Capítulo 3
María había salido a ayudar en el parto de Larissa. J se quedó en casa revisando sus estudios en alemán acerca del camino de la liberación que Marx había fomentado en sus últimos años. En sus manuscritos, Marx proponía como meta el comunismo. Estos manuscritos sobre los que trabajaba los consiguió en 1920, en Stuttgart, durante un viaje a la Alemania de sus abuelos. Tenía sus trabajos sobre la mesa de madera, que desde aquella noche no dejó de cojear y de sangrar. Además de sus papeles, había un poco de sopa recalentada, pan, algo de vino y un ejemplar desencuadernado de Pushkin. La tos que le acompañaba desde hace días, no se iba.
El viejo Vasili los vio entrar. Un largo abrigo negro y gorro de marta con la estrella roja en el centro, los delataba como de la MTS. La ametralladora bajo la manga. La pistola y la porra bajo el abrigo. J escuchó el estrépito de sus pasos militares subiendo la escalera.
Aporrearon la puerta del segundo piso, uno de ellos se presentó como el sargento K. Al abrir, los tres soldados que le acompañaban, pusieron a J de cara a la pared. Registraron el piso. Tras comprobar que no había nadie, le ataron a la silla con las manos cruzadas a la espalda. Comenzó la paliza. Fue terrible. Condenado ya en su improvisado tribunal, no hubo tiempo para pedir fuerzas. Derramaron el vino como sangre derramada en el Gólgota. El pan, la sopa y sus papeles se mezclaron en el suelo. Luego fue desatado y arrastrado a golpes por el piso, como un pan que se amasa contra la roca. Injuriado, con los labios y las manos rotas, tenía los ojos tan hinchados que no podía ver. El costado le fue abierto por una navaja premonitoria. Sus piernas quebradas no le sostenían. Sentía sed, mucha sed. Todo era amargo y doloroso. Su rostro recibía la descarga implacable de unos puños cerrados con la ira del pueblo. Un pueblo vencido, sumido en una creciente polución y miseria. Un pueblo enfermo, engañado. Golpeaban incansables. Ebrios, con los ojos inyectados en sangre, como el Mikolka de Dostoyesvky apaleando a su caballo. El último golpe hizo a su cuerpo herido y roto temblar por el aire, y el crujido arrancó un rechinar de dientes. El dolor fue extremo… hasta desfallecer. El sargento K, recogió unos cuantos papeles del suelo, a escasos metros del cuerpo tendido. Cuando el charco de sangre tocó sus botas, el sargento K, dio la vuelta y salió de casa seguido por sus hombres. Al irse se limpió la bota manchada en la barriga desnuda y casual de un gato pardo que se le cruzó por delante.

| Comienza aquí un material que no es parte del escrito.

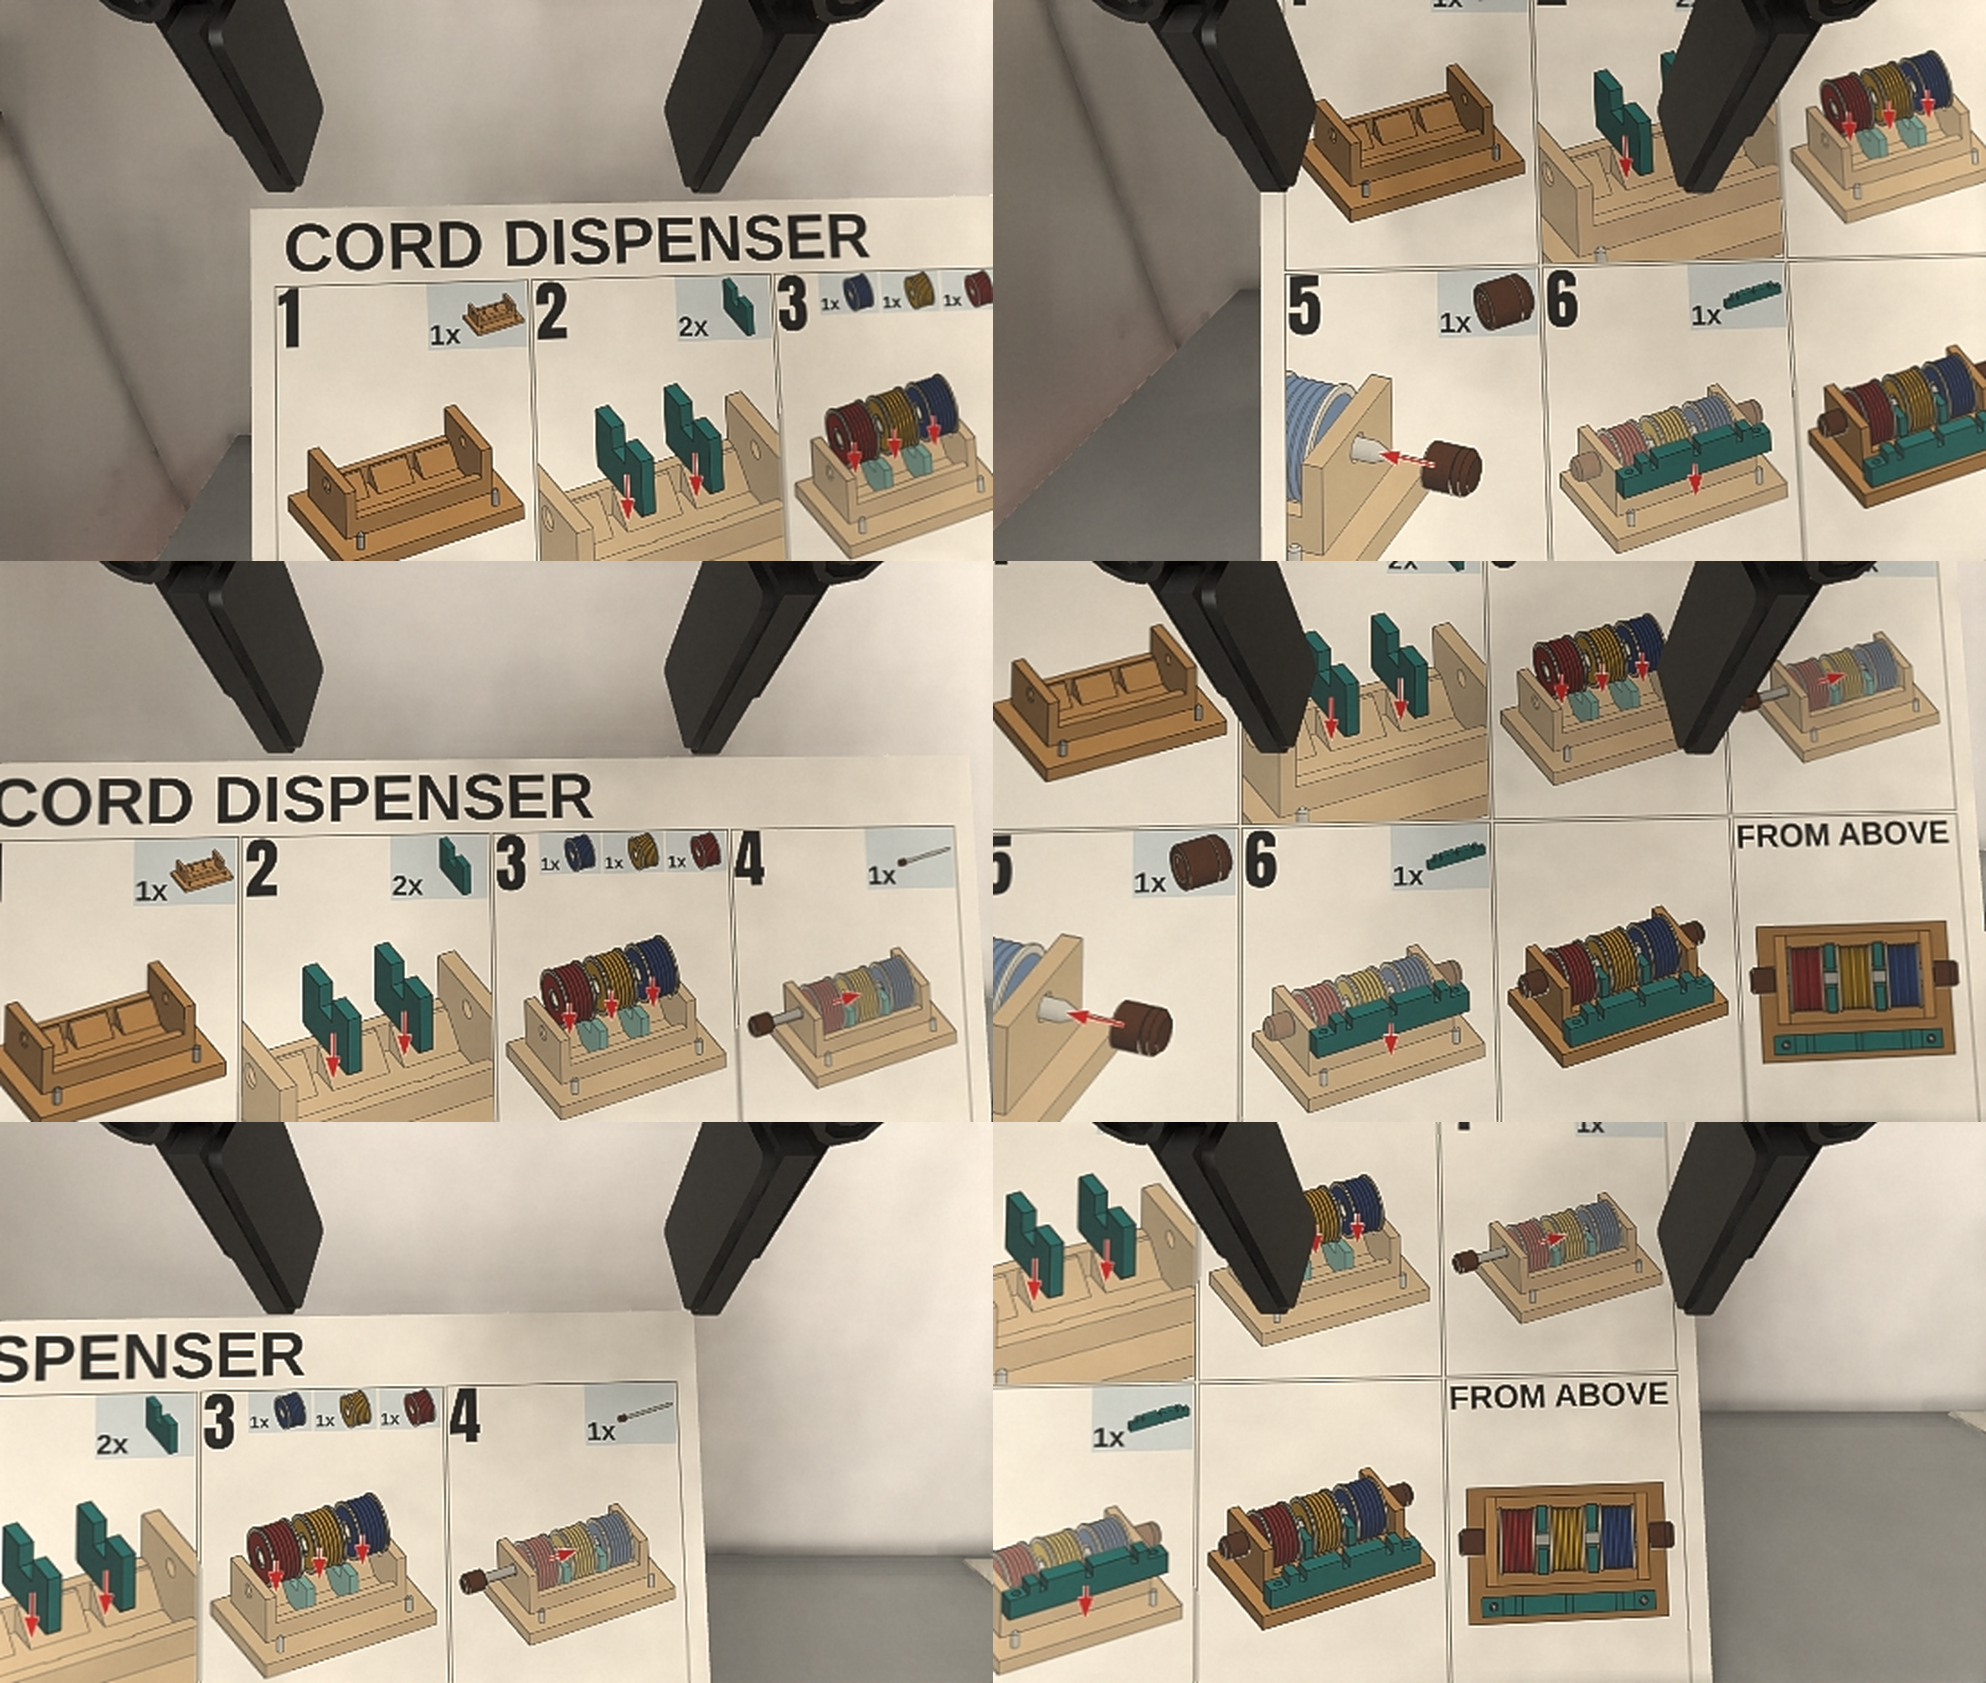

Hubiera sido más fácil un tiro en la nuca, a las afueras de Moscú, y dejar que su cuerpo fuera cubierto por un manto de hojas mojadas, de esas que manchan la tierra de amarillo y luego sepultado por la nieve. Pero a alguien no le debía caer bien. Su pasado trostkista, sus trabajos, sus propuestas y sus clases en la Universidad no eran bien acogidas por el Partido.
En esos momentos, en la parte Este de la ciudad, nacía el hijo de Larissa. Se llamó Ivan, como su padre. Larissa no aguantó. Murió tras el parto, desangrada. La placenta tardaba en salir, la patrona tiró del cordón para favorecer la expulsión mientras María apretaba el abdomen con el puño. Pero la matriz se desgarró. La placenta estaba incrustada en el útero. No hubo formar de detener la hemorragia.
Las manos y rodillas ensangrentadas de María no se lavaron con sus lágrimas, ni con las de Ivan, ni con la lluvia inesperada que mojó las calles, las fábricas, las cúpulas de las iglesias y el techo del transporte urbano.
Horas más tarde, Vasili recibió a María en la escalera y le contó lo ocurrido. El cuerpo de J estaba ahora en el piso de Vasili, envuelto en unas sábanas. El anciano estuvo de pie, al lado de ella, observando el rostro desolado de María. Su mirada azul perdida en la penumbra del portal. Su mente trasladada a la granja familiar en cenizas, el mismo rencor en el alma, el mismo nudo en el pecho, la misma impotencia. Mojada, pero sin lágrimas que derramar. Agotada. Había perdido en la misma noche a J y a su hermana. Con restos de sangre en su ropa, poco le quedaba ya. Vasili la invitó a entrar, le dio unos tragos de vodka y la arropó con la única manta que tenía. El cuerpo inerte de J estaba sobre la alfombra, en frente del sillón donde no pudo dormir ella. Vasili no dejó de hablar con su mujer.